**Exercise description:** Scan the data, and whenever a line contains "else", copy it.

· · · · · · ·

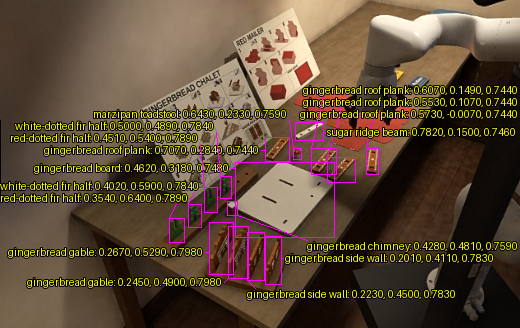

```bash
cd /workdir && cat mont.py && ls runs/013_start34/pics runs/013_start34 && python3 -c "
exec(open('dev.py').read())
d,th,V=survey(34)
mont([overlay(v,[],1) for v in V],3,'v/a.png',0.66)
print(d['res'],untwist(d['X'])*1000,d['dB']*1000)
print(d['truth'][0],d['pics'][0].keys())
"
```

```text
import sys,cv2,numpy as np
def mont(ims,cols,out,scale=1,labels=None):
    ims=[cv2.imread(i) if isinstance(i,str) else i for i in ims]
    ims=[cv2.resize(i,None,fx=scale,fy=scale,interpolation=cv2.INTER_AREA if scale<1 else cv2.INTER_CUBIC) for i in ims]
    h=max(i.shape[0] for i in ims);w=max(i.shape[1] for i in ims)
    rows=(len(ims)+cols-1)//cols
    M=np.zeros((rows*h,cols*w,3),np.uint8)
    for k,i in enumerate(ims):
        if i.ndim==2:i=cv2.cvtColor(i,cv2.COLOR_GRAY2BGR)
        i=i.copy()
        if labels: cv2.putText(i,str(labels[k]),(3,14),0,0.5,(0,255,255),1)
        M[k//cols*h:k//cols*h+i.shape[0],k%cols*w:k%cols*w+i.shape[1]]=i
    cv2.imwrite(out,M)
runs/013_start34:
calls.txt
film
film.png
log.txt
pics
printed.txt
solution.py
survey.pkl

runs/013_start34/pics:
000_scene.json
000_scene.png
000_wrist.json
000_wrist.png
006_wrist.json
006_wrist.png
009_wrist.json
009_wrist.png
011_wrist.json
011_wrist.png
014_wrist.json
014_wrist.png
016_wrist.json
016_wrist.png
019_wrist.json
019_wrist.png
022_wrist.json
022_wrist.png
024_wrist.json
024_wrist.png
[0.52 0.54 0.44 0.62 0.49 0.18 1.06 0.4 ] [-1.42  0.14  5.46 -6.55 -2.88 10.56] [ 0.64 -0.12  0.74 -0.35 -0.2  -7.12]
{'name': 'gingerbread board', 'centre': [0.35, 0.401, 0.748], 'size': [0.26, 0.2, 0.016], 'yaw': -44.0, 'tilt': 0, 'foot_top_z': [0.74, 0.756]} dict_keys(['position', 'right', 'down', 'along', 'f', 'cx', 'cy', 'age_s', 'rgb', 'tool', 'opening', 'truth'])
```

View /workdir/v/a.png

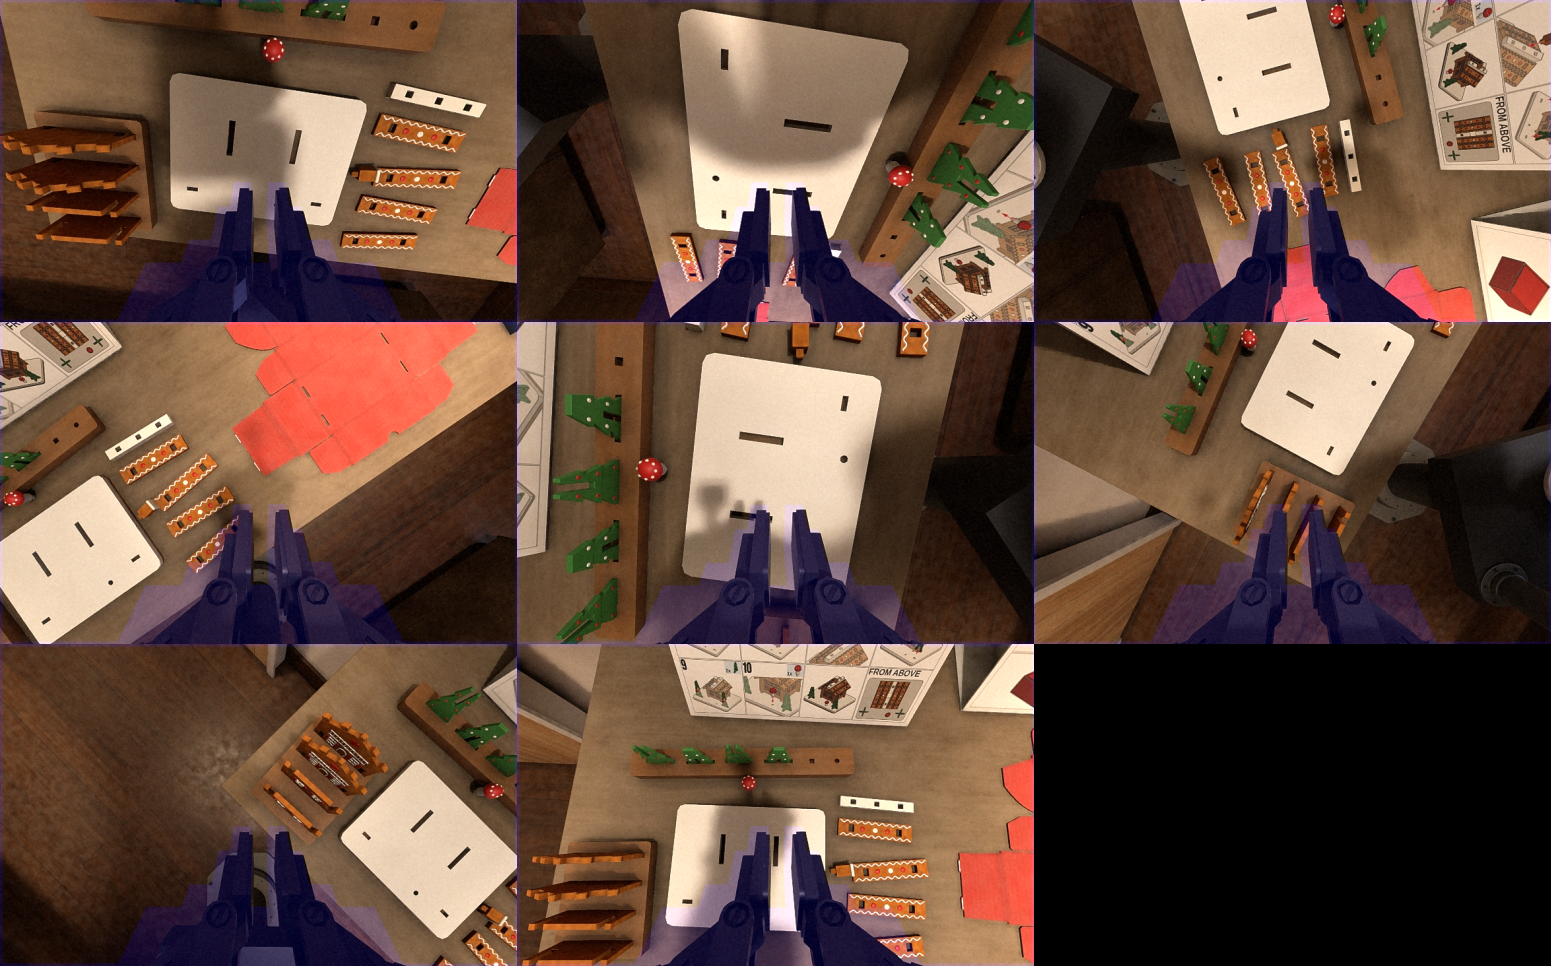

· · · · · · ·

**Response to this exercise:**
    ims=[cv2.imread(i) if isinstance(i,str) else i for i in ims]
    ims=[cv2.resize(i,None,fx=scale,fy=scale,interpolation=cv2.INTER_AREA if scale<1 else cv2.INTER_CUBIC) for i in ims]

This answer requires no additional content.